For the past two weeks I have been learning a lot about the HIV/AIDS epidemic here in Botswana. The first thing that I have learned is that this work utilizes just as many, if not more, acronyms than the Canadian public service. In fact, I am finding learning Setswana easier than the multitudes of acronyms. The acronyms mostly related to the government ministries, sectors, councils, funding agencies, non-profit organizations. The list is endless. I carry a two page cheat sheet with me at all times so that I can check it from time to time to make sure that I am understanding who the stakeholders are and how the conversation reflected them.

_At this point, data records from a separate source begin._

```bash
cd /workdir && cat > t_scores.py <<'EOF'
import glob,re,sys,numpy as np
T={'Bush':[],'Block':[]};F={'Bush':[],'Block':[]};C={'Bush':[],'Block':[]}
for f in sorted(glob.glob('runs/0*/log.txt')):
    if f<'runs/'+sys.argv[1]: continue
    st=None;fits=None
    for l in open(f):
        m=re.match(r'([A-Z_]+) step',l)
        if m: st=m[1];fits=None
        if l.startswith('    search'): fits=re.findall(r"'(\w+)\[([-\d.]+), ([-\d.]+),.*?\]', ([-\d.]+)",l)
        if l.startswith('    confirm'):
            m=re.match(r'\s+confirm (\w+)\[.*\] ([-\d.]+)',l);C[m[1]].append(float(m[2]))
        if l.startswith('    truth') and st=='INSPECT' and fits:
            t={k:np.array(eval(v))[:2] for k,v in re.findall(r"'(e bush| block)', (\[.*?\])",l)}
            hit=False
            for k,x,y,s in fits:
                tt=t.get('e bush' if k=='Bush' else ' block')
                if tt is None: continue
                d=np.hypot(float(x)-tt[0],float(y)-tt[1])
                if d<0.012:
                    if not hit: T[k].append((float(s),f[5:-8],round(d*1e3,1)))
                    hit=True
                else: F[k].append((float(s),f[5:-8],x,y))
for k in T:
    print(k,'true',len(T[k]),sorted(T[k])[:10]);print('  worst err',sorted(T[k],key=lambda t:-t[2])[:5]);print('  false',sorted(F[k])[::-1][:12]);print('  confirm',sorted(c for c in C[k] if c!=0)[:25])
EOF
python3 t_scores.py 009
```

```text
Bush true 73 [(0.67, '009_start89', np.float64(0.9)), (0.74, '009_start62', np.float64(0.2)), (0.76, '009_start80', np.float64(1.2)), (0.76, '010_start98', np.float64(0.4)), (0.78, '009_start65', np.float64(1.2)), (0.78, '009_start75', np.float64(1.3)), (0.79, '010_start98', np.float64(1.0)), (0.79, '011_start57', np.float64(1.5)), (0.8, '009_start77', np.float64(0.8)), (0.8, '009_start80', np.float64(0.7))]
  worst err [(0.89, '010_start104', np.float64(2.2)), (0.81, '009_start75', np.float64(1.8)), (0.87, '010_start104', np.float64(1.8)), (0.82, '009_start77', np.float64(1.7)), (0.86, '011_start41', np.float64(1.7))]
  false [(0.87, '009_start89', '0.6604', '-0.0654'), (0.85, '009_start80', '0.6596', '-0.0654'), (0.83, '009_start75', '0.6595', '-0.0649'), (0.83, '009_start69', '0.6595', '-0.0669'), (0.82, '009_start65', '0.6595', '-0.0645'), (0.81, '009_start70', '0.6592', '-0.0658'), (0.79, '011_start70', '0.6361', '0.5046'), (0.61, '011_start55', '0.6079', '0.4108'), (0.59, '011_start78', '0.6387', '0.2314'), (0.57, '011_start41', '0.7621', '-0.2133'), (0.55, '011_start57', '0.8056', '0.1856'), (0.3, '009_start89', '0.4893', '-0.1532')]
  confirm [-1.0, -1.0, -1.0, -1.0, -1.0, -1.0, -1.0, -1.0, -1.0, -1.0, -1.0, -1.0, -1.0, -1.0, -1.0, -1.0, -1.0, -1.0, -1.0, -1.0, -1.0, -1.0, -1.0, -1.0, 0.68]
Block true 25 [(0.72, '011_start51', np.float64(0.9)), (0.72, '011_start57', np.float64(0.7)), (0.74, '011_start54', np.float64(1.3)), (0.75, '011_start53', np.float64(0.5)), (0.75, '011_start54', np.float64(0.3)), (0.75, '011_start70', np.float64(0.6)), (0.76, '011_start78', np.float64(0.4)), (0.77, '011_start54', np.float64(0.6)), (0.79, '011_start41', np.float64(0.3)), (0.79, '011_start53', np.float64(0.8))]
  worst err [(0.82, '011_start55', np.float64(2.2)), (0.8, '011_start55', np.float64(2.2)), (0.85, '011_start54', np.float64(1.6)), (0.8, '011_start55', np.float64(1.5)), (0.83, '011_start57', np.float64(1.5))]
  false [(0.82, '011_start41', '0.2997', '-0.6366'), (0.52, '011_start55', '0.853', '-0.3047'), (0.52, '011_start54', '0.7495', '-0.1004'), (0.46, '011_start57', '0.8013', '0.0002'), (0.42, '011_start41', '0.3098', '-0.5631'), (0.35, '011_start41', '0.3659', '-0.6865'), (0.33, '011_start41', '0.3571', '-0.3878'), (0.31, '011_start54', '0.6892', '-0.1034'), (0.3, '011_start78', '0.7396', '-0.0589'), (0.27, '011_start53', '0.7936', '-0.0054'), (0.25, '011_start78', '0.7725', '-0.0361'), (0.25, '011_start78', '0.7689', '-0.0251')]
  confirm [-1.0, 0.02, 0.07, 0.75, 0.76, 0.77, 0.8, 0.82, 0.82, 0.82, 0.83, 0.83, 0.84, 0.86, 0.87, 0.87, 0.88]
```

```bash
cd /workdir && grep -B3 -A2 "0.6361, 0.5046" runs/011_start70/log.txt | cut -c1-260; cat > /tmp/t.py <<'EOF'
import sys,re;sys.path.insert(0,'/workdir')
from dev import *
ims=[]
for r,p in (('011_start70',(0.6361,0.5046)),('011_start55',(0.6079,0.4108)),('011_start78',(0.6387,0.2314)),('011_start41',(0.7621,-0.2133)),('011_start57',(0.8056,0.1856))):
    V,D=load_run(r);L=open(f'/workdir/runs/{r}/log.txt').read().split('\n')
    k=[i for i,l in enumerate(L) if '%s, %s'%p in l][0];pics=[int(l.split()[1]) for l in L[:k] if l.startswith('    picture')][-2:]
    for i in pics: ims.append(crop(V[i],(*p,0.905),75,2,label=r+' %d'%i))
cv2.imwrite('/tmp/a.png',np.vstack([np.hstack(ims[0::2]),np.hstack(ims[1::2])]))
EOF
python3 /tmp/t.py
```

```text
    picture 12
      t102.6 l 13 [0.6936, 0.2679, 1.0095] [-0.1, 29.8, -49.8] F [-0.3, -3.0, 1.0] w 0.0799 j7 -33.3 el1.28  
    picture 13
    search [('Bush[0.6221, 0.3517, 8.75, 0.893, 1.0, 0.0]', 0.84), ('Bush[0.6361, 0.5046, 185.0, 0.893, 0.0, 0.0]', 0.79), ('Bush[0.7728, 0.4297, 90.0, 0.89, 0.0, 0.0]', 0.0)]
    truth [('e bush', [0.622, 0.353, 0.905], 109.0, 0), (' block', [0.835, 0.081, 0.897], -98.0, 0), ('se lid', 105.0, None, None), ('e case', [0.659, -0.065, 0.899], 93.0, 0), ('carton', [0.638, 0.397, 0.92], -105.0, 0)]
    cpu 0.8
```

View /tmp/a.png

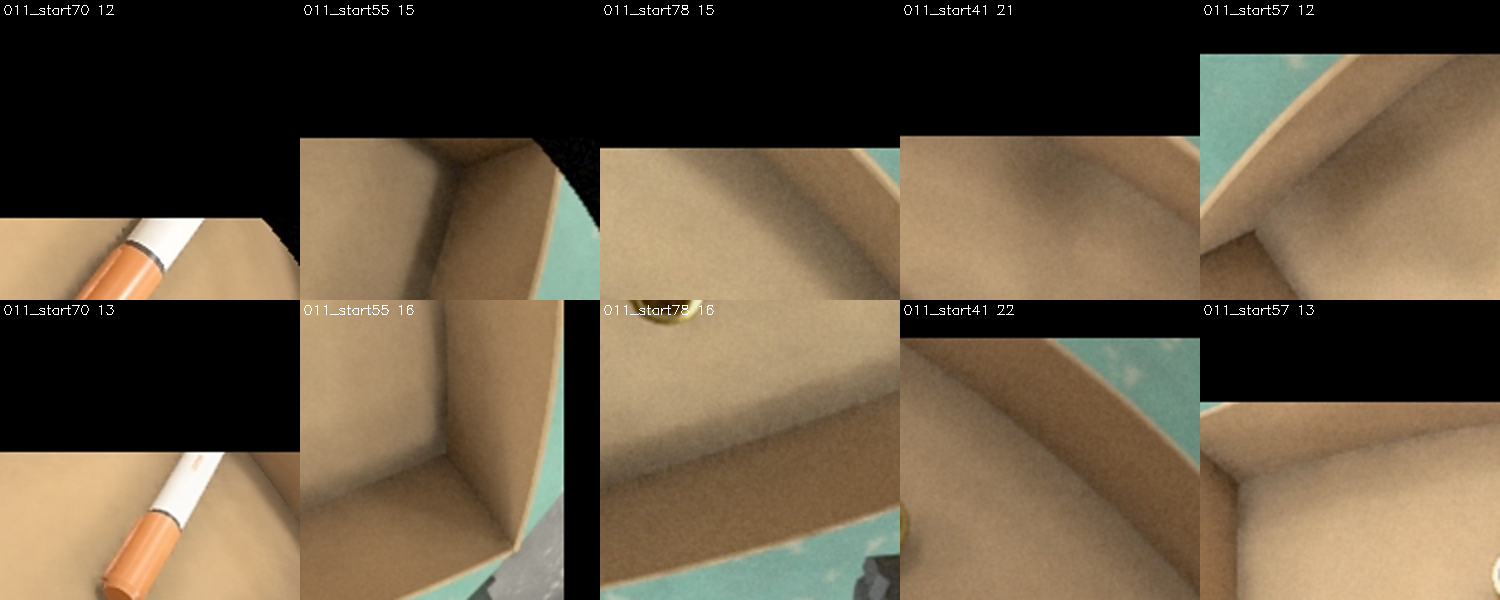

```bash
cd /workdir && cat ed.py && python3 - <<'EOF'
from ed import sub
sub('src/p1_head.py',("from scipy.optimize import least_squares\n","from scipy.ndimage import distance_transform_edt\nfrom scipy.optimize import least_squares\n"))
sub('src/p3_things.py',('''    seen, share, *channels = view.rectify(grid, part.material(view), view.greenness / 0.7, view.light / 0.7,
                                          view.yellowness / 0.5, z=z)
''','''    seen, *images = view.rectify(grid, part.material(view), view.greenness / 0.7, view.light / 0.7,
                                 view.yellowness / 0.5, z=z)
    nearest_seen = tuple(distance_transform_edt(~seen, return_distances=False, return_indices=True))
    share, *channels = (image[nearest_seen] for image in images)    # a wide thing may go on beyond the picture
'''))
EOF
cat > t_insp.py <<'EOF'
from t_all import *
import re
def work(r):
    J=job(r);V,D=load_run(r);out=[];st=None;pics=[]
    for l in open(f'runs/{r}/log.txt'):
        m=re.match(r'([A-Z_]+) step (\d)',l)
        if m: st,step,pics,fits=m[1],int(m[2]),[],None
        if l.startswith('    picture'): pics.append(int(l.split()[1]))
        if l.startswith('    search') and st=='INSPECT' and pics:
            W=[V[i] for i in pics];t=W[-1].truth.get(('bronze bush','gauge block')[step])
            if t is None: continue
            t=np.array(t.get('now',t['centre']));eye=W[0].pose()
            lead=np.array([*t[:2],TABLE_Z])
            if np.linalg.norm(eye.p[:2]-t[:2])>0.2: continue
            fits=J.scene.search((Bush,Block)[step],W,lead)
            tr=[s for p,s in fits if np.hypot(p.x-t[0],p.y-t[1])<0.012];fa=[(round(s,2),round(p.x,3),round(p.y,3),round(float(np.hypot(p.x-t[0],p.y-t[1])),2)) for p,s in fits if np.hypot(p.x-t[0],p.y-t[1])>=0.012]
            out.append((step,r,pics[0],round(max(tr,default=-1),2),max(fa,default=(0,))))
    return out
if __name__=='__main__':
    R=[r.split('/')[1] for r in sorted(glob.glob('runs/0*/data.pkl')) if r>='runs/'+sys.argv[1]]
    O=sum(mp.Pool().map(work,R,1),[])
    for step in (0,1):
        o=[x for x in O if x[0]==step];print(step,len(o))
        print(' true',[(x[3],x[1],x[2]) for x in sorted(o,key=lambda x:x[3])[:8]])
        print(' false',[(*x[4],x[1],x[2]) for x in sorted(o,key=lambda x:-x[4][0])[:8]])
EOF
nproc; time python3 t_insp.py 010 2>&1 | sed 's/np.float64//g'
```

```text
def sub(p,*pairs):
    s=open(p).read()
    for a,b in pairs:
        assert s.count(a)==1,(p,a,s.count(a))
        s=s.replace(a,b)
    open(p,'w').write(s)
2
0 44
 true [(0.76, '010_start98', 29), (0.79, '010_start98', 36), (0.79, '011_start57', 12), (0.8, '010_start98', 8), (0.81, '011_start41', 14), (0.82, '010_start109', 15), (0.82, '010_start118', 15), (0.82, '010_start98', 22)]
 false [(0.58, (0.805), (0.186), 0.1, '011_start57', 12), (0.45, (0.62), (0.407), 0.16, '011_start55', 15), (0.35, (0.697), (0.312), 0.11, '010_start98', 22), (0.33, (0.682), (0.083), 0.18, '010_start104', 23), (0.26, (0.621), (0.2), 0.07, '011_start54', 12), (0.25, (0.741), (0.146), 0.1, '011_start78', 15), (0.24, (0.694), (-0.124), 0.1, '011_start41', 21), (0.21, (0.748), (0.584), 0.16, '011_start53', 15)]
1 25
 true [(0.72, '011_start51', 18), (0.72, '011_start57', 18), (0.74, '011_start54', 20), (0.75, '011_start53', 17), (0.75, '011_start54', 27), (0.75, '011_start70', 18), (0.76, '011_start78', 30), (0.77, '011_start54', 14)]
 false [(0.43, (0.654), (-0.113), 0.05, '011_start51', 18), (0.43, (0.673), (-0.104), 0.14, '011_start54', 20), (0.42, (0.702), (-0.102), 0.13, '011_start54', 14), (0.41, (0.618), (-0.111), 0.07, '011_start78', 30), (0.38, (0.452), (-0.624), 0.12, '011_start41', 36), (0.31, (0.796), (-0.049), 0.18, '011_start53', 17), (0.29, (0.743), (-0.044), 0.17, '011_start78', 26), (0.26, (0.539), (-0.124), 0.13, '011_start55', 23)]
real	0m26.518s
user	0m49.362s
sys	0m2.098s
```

The other thing that I am currently grappling with is a much bigger issue. From the materials that I read prior to coming here it was clear that there was significant gender work involved with my duties. It is not my main focus but it is definitely a focus. For those that know me, they can vouch for the fact that I bring the gender perspective (female and male) to almost everything that I do. Since my arrival I have had a couple of conversations about gender work with Oscar. He is concerned that perhaps I am intent on radically changing the paternalistic African culture. I have reassured him every time that I am not – I have someone who is constantly reminding me of the term “futility” and I have no god complex to think that I can undo thousands of years of culture. And frankly why would I want to?
No, what disturbs me and no doubt will be my futile exercise, but I pray not, is the repercussions of the work we (meaning funders and volunteers) are doing which are having negative ramifications on women across this beautiful country. It became crystal clear to me in Kasane and during this past week that as the efforts are made to educate and empower women to say no to sex or the use of a condom with their partner if they believe that there is a possibility of the partner being HIV positive the women are suffering because of it. While tremendous strides have been made to reach the female population and in some circumstances they are empowered enough to speak up. This empowerment in term is making them a victim of gender-based violence. They are being raped and beaten by their partners for standing their ground. Ironically by being raped the women have an even stronger probability of being infected as well as being traumatized. This deeply disturbs me that as a volunteer and part of the bigger National Strategy on the prevention of HIV/AIDS that we are advocating for and creating capacity to implement a prevention program that it in turns causes further suffering to those already victimized.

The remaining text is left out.